А до нее еще пройти нам —
За перевалом
Перевал.
За перевалом —
Перевал.
Немудреная мелодия задушевно, звучала в ночи. В низком небе плыла низкая луна, и под ее светом снежные вершины покрывались нежной голубизной. А глубоко на дне ущелья, занавешенном густыми облаками, грохотала по камням бурная речка Ненскра.
Клаус и Ганс крепко тогда подружились с русскими ребятами. Особенно близко Клаус сошелся с начальником отряда Степаном Рокотовым — спокойным и добродушным парнем. Иногда они просиживали у костра до рассвета. Благо Клаус за годы жизни в Батуми научился не только понимать русский язык, но и довольно сносно изъясняться. Клаус рассказывал новому другу об Альпах…
Поразительно короткими были те ночи. Крупные, немигающие звезды незаметно растворялись в густой синеве неба, бледнела и становилась прозрачной луна, словно таяла под невидимыми лучами солнца. Голубые снежные вершины постепенно алели, а тьма медленно уползала в ущелье, где клубился предутренний туман. Звучал сигнал подъема, и эхо подхватывало медные звуки горна, несло их от вершины к вершине, приветствуя новый день. Из палаток выбегали молодые красивые парни и девушки. Их голоса смешивались с шумом небольшого водопада.
Клаус помнит последнее зачетное восхождение. Чем выше в горы, тем реже лес, и вот уже тропинка выводит альпинистов на разноцветный альпийский луг.
— Смотри, Клаус, — окликает Ганс, — совсем как у нас на Цуг-Шпитце.

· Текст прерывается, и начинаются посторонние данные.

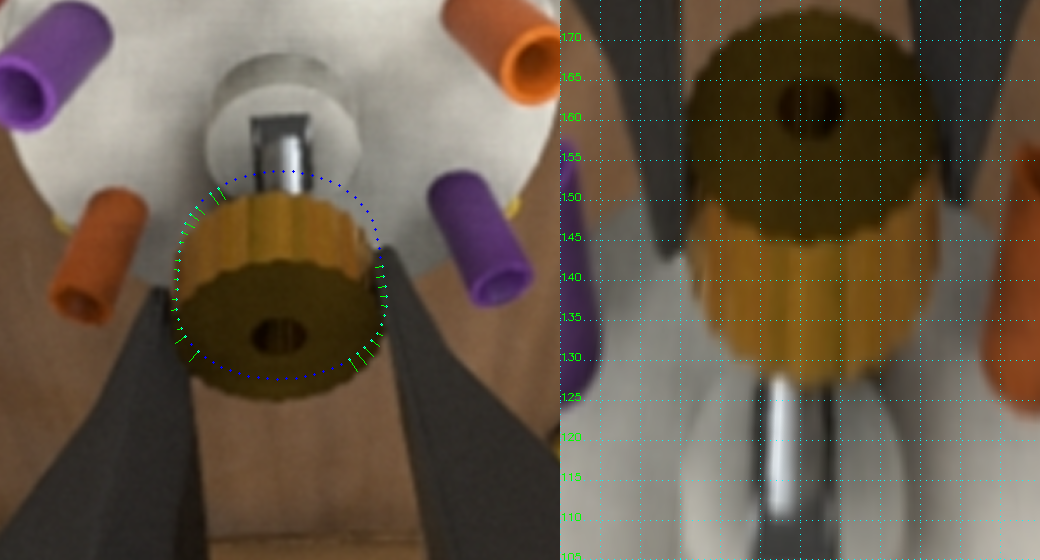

Клаус молча пожимает плечами. Здесь, на Кавказе, не совсем так, как на юге Германии. Там в границы Германии чуть-чуть врезается узкая полоса Северных Альп и их предгорий — Альпийский Форланд. Здесь, на Кавказе, до бесконечности тянулись цепи гор, сверкая на солнце снежными шапками. Всюду громоздились исхлестанные тысячелетними ветрами скалы. Своими изломанными снежными вершинами они пронизывали облака. Скалы разрезались глубокими ущельями, где бесновались горные потоки. Глядя на это беспорядочное нагромождение камня, Клаус не мог вообразить ту силу, которая понадобилась, чтобы так сморщить землю, разбросать многотонные камни, образовать хребты, проложить долины между ними. А сколько потребовалось времени, чтобы сгладить ветрами острые изломы утесов, покрыть их лугами, взрастить леса!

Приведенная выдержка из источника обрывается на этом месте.